Loi sur le médicament
Le vaste débat lancé en 2011 en France sur le médicament, au décours des révélations sur le désastre Mediator°, a laissé espérer de nombreux changements. Mais la loi finalement votée, malgré certaines avancées, s’avère en net retrait par rapport à diverses recommandations officielles, et ne vise pas assez l’intérêt premier des patients.
Le désastre Mediator° a été l’occasion d’un vaste débat en France en 2011 sur le médicament. Les missions de l’Inspection générale des affaires sociales (IGAS), du Sénat, de l’Assemblée nationale, la mission auprès du président de la République, les Assises du médicament, etc., ont montré que la France était en attente de changements très importants dans les règles et les pratiques relatives au médicament. Et que l’Europe a grand besoin aussi du même vaste changement.
Le projet de loi du gouvernement n’a retenu qu’une faible part des recommandations faites par les différentes instances citées plus haut, et s’est concentré quasi exclusivement sur l’agence du médicament et ses relations avec les firmes. Une partie de la loi se borne à faire remonter au niveau législatif des règles déjà inscrites au niveau réglementaire ou à transposer des mesures issues de la directive européenne sur la pharmacovigilance.

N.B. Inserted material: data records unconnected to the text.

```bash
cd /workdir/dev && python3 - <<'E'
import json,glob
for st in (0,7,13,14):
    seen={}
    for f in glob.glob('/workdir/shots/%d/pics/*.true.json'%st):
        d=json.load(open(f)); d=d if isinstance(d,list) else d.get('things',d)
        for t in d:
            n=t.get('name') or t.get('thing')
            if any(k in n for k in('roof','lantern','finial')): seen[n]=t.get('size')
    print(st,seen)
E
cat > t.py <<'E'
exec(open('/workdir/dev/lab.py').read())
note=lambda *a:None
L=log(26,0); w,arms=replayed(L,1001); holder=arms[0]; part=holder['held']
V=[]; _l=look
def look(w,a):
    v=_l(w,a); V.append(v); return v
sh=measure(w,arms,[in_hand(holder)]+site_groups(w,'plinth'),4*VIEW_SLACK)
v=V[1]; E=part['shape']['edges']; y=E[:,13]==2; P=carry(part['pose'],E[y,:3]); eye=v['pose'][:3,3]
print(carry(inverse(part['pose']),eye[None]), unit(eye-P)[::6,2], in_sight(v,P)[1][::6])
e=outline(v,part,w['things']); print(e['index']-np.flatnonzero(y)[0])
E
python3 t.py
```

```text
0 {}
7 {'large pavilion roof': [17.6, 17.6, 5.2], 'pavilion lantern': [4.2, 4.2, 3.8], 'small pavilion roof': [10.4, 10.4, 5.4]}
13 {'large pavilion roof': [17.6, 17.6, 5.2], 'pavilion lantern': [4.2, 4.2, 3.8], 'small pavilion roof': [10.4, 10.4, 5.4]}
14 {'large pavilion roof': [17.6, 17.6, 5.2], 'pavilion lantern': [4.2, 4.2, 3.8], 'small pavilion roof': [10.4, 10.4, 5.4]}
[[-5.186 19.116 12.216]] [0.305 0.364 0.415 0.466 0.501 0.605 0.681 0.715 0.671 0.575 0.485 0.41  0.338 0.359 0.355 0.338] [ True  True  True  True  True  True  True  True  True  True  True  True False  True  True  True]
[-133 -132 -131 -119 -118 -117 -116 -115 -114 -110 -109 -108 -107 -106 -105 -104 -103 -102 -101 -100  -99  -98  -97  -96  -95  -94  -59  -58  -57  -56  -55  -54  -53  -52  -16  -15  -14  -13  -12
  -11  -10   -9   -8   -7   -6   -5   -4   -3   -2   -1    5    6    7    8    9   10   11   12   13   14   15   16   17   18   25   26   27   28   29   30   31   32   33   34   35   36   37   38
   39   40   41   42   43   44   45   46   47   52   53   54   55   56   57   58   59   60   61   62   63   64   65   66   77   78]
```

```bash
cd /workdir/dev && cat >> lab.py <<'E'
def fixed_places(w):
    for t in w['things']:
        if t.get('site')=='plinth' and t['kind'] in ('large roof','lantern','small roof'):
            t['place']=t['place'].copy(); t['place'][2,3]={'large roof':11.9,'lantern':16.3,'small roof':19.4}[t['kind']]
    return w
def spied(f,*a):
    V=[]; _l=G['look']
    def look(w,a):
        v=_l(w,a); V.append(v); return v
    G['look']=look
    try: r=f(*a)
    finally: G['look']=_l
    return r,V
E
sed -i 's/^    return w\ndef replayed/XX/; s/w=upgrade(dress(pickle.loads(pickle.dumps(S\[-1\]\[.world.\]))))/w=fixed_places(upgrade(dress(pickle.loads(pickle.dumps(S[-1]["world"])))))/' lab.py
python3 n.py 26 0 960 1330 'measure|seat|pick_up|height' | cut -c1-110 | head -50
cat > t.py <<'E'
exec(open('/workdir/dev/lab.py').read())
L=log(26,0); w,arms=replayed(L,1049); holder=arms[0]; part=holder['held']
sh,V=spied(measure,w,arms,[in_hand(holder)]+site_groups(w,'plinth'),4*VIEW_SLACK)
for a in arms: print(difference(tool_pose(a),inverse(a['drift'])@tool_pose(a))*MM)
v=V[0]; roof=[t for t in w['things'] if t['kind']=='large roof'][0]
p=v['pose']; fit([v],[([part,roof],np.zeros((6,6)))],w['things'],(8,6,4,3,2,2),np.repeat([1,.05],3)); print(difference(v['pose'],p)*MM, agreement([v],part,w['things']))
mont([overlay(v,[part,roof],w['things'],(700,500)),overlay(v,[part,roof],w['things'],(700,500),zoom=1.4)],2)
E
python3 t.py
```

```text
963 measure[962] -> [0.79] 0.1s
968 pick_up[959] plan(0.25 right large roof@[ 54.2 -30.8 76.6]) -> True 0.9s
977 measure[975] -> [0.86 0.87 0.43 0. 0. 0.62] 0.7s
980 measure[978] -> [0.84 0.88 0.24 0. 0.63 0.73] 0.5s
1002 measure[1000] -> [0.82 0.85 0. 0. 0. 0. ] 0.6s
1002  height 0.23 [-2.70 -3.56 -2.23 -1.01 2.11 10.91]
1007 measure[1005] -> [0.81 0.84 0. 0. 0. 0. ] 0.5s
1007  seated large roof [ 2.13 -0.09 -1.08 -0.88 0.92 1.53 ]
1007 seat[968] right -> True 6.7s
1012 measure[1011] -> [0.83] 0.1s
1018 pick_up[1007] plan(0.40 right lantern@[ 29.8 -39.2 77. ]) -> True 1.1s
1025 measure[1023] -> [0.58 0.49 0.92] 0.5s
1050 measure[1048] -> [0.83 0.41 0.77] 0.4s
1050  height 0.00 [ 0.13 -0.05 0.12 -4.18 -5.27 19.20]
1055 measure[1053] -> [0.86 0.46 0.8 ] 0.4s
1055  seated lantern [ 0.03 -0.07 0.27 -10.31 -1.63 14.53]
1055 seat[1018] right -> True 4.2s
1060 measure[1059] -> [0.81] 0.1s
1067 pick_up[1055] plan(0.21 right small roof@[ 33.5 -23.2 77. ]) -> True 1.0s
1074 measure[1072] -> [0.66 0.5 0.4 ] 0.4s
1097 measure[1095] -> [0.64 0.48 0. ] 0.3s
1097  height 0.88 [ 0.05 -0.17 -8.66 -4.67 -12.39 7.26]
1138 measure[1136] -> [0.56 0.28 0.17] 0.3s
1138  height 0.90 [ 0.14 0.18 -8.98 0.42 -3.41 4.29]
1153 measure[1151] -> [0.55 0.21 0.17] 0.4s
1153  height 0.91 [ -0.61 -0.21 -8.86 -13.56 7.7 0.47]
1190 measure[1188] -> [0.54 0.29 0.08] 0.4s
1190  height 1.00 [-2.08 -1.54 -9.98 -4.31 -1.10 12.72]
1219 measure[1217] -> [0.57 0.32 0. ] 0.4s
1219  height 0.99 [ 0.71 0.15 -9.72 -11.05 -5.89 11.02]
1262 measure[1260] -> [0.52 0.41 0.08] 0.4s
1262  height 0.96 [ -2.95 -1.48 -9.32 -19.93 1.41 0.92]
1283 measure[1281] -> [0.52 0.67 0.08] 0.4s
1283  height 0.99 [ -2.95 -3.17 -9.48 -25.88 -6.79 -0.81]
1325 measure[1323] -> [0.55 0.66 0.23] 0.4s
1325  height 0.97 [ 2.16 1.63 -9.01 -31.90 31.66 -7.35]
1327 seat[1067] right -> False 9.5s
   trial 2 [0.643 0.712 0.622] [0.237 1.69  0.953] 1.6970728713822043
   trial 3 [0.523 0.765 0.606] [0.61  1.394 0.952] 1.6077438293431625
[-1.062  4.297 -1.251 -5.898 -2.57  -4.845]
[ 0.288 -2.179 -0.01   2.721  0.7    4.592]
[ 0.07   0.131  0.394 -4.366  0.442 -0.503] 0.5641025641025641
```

On y trouve quelques avancées en termes de transparence et de gestion des liens d’intérêts, de transparence des processus d’expertise et de décision, d’encadrement des dispositifs médicaux et d’études post- autorisation de mise sur le marché (AMM). Mais pratiquement pas d’avancée sur la comparaison des médicaments avec les traitements de référence notamment avant AMM, rien sur le financement public d’une recherche clinique permettant un fort développement d’une expertise indépendante, rien sur la formation des soignants en pharmacovigilance et en pharmacologie clinique, etc.
En seconde lecture au Parlement, les députés ont beaucoup affaibli le texte voté par les sénateurs et notamment supprimé les mesures qui auraient mieux permis aux victimes de médicaments d’être reconnues et prises en charge : présomption de responsabilité, actions de groupe. Le texte voté par les députés en seconde lecture est en recul même par rapport au texte qu’ils avaient voté en première lecture. C’est le cas par exemple de l’article prévoyant une comparaison des médicaments pour pouvoir être remboursés, qui est devenu très flou.
Avec des milliers de morts dus aux médicaments chaque année, et bien plus encore de victimes d’effets indésirables graves, avec une consommation de médicaments parmi les plus élevées du monde, la France a bien un problème avec le médicament, très largement au-delà du désastre Mediator°. Ce problème ne sera pas résolu par la nouvelle loi française sur le médicament.
Il reste beaucoup à faire. Les débats ouverts en 2011 en France sur le médicament montrent que d’autres avancées nécessaires sont à portée de main, en mettant au cœur des préoccupations la recherche de progrès et de protection pour les patients.
En pratique, beaucoup dépendra de la détermination de l’agence du médicament et de son encadrement à tenir le cap à long terme. Beaucoup tiendra aussi au comportement des soignants et des patients face aux médicaments. Pour tous, Prescrire poursuivra son action d’information et de formation indépendante de référence, au service avant tout de l’intérêt des patients.